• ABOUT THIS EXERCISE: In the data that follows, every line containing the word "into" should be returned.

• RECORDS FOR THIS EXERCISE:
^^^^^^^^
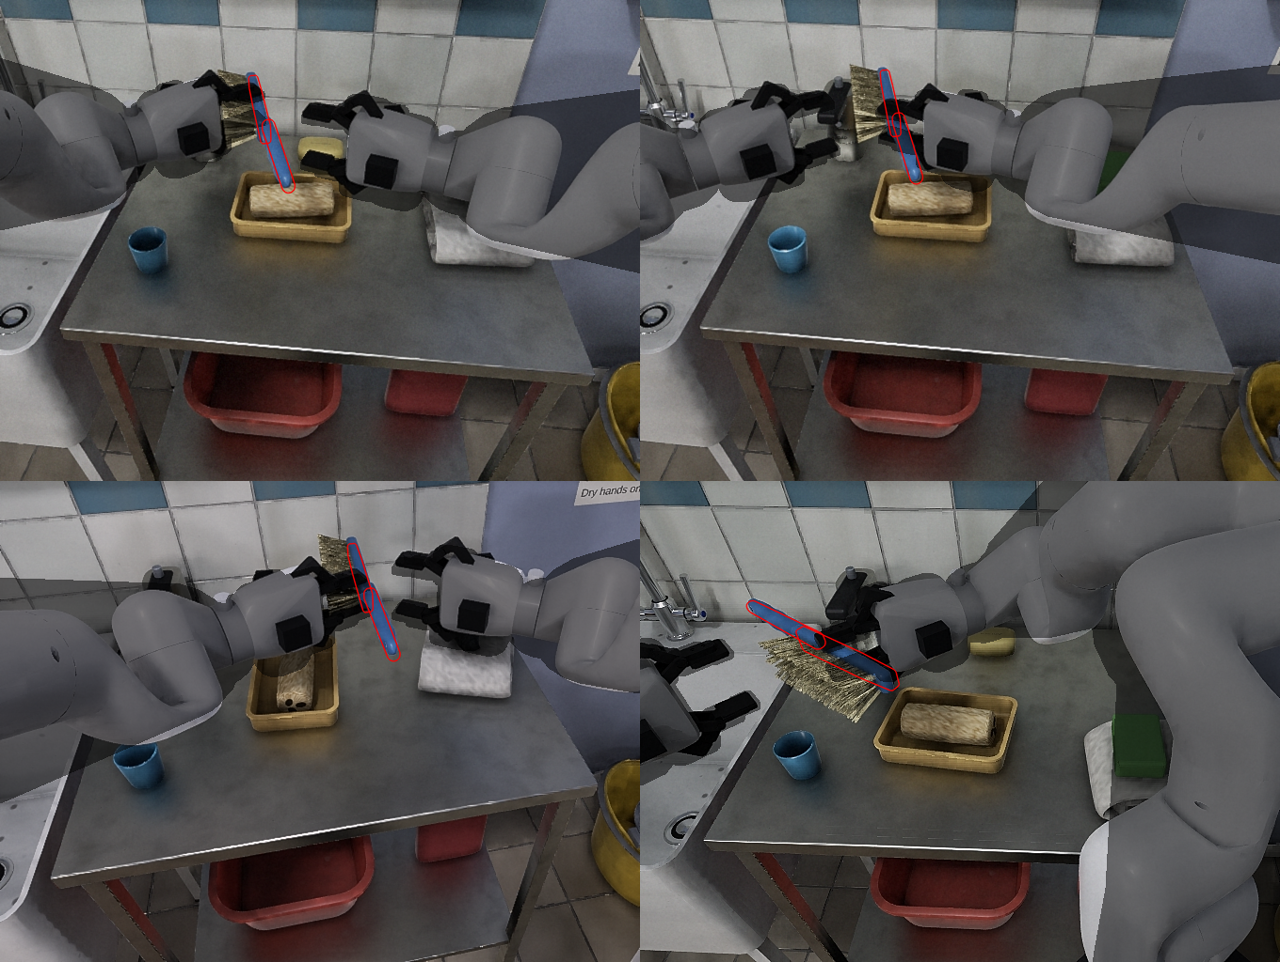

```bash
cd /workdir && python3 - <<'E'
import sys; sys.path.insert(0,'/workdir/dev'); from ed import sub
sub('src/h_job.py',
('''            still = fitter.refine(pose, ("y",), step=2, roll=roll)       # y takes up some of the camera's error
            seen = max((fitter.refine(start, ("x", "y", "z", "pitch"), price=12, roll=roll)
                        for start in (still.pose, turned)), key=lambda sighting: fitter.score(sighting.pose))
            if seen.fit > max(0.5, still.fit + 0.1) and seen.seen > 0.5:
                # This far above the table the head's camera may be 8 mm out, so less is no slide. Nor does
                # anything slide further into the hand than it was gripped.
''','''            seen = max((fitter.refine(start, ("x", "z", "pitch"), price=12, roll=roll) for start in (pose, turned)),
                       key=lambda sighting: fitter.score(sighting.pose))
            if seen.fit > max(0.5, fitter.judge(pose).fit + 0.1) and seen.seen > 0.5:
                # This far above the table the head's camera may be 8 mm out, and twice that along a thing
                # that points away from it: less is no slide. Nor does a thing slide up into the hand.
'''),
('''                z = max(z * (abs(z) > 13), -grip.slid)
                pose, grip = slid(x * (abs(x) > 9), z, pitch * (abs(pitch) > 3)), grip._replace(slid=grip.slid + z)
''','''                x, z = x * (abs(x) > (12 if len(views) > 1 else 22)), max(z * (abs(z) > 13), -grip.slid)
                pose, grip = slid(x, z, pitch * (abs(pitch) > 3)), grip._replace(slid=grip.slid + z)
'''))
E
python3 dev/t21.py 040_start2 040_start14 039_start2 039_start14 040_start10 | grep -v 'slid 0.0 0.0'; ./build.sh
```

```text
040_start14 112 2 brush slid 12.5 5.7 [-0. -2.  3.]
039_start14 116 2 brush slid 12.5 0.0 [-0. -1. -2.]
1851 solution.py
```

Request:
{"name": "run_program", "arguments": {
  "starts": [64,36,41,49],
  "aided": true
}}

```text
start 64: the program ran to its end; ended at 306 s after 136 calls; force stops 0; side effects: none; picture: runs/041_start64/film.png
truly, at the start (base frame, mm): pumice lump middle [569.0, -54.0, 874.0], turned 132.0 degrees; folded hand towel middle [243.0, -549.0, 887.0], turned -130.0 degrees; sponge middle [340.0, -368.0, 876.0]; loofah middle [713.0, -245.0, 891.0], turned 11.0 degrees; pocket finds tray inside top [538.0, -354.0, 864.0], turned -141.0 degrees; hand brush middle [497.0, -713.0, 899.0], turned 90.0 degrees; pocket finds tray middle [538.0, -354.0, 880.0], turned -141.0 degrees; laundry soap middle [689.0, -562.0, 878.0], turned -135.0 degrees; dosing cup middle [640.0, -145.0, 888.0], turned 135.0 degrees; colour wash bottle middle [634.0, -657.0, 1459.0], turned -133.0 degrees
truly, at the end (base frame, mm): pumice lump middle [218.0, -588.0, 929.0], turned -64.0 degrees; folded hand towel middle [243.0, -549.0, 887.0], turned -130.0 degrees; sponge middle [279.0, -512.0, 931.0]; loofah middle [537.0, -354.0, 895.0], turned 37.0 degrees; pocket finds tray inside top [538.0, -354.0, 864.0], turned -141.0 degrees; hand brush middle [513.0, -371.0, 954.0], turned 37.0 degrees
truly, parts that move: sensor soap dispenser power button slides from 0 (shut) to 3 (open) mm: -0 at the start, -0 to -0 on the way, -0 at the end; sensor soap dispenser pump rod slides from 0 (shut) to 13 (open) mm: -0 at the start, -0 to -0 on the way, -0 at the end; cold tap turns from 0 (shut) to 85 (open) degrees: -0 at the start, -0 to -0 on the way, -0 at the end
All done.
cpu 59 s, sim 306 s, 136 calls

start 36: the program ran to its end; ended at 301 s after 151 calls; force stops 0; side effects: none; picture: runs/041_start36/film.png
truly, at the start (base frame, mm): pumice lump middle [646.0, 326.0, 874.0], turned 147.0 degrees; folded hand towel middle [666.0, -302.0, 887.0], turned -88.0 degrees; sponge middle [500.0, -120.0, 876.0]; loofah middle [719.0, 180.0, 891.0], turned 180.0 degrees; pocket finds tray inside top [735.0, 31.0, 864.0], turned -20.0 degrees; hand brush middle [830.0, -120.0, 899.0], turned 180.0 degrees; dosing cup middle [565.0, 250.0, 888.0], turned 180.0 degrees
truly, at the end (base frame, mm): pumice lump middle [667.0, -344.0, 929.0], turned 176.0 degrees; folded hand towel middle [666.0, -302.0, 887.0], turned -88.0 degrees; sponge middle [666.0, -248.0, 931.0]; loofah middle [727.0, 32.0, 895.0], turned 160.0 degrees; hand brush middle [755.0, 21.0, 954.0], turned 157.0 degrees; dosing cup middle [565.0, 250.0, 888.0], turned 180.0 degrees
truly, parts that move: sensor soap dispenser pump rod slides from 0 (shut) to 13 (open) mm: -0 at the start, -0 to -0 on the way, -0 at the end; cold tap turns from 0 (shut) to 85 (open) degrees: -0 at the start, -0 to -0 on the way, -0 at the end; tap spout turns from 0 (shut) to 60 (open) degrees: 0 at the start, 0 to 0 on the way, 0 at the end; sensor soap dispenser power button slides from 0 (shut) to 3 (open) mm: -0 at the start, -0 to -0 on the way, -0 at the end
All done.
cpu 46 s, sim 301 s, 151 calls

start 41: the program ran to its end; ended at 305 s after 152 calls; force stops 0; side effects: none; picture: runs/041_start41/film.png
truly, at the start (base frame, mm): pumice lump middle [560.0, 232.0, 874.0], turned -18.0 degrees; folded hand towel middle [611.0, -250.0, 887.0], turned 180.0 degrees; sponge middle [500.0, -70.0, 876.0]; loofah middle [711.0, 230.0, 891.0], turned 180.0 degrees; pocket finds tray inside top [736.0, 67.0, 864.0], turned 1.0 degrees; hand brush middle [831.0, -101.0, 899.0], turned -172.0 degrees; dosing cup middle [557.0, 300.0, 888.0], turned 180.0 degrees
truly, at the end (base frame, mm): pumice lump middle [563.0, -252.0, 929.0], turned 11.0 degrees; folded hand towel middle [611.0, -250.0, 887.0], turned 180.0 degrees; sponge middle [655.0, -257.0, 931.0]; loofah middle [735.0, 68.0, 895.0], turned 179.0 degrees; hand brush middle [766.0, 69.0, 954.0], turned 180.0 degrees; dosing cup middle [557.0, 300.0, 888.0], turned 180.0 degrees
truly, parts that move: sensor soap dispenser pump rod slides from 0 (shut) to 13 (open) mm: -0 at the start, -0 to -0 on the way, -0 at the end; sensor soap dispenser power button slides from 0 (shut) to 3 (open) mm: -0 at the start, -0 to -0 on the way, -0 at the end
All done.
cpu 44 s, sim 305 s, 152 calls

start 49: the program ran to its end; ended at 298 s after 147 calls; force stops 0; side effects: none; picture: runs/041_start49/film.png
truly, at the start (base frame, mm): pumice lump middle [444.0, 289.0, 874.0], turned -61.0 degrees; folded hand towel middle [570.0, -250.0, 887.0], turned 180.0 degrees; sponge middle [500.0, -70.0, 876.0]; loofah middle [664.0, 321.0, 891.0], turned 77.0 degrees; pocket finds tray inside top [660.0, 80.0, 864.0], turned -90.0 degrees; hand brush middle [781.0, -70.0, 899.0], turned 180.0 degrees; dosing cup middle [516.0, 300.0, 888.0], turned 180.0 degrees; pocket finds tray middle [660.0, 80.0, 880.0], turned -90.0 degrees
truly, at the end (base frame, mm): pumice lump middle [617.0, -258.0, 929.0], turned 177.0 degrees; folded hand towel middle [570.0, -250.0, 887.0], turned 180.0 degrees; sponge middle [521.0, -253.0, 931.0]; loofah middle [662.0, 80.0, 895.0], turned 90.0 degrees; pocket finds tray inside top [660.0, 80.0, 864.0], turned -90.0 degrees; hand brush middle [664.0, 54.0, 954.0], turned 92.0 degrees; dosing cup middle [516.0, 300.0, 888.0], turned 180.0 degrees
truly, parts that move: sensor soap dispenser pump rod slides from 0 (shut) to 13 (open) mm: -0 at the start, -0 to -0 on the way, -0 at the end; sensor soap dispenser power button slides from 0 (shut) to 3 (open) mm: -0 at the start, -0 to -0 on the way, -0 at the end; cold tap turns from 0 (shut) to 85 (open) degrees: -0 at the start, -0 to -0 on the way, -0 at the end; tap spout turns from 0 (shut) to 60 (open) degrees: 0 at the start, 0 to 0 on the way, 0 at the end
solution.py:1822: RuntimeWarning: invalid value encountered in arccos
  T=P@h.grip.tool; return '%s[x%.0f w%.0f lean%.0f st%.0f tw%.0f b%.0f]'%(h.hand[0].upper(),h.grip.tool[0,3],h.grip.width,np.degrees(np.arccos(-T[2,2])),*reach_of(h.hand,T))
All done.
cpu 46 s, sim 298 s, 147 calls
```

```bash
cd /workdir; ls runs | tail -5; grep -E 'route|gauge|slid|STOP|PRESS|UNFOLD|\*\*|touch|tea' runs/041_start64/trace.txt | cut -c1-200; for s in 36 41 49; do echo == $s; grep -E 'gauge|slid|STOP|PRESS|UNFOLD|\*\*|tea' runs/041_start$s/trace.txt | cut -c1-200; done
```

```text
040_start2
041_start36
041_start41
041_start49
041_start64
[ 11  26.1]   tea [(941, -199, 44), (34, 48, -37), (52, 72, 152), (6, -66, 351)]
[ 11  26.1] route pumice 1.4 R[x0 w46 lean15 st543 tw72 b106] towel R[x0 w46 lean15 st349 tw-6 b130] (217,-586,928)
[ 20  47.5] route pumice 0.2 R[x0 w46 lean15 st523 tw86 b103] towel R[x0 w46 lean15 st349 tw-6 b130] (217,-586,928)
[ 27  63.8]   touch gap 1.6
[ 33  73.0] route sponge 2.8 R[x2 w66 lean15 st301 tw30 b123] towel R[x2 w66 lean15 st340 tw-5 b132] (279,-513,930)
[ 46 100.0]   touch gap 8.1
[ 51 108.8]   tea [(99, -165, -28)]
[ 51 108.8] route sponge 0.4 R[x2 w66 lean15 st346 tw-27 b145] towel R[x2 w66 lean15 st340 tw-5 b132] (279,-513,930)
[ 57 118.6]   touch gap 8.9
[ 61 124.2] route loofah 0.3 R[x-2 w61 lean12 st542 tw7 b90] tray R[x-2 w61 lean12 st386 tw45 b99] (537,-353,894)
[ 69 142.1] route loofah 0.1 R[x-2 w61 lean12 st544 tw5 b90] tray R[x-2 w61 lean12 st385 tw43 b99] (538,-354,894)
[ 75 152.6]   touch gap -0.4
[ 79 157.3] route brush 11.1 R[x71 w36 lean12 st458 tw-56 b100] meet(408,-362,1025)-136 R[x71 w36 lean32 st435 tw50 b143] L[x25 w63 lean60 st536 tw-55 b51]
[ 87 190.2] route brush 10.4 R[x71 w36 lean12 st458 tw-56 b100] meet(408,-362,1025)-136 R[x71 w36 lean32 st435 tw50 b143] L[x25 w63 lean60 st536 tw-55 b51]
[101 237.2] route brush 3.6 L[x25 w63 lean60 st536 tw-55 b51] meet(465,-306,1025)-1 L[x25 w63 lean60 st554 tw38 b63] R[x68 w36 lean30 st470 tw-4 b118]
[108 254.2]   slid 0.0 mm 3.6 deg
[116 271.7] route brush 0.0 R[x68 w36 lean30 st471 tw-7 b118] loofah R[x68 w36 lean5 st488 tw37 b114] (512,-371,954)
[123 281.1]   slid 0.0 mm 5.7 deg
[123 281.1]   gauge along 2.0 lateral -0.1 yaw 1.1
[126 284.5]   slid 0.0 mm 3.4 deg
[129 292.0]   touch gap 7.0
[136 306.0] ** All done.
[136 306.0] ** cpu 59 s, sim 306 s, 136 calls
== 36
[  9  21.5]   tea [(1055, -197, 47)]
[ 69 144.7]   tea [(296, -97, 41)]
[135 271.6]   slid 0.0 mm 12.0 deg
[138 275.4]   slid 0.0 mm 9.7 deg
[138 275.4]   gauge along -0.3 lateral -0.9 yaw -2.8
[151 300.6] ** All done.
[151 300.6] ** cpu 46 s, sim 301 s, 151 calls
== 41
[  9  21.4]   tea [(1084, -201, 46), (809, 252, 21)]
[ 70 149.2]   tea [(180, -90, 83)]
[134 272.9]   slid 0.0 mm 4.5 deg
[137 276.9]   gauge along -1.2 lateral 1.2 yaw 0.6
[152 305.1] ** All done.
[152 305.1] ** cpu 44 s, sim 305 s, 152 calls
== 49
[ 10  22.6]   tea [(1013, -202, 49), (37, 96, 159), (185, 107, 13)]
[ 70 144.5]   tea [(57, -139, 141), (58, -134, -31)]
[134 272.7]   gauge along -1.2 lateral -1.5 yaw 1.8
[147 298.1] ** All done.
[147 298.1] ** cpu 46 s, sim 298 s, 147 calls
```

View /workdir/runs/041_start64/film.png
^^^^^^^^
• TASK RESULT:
                # anything slide further into the hand than it was gripped.
                # that points away from it: less is no slide. Nor does a thing slide up into the hand.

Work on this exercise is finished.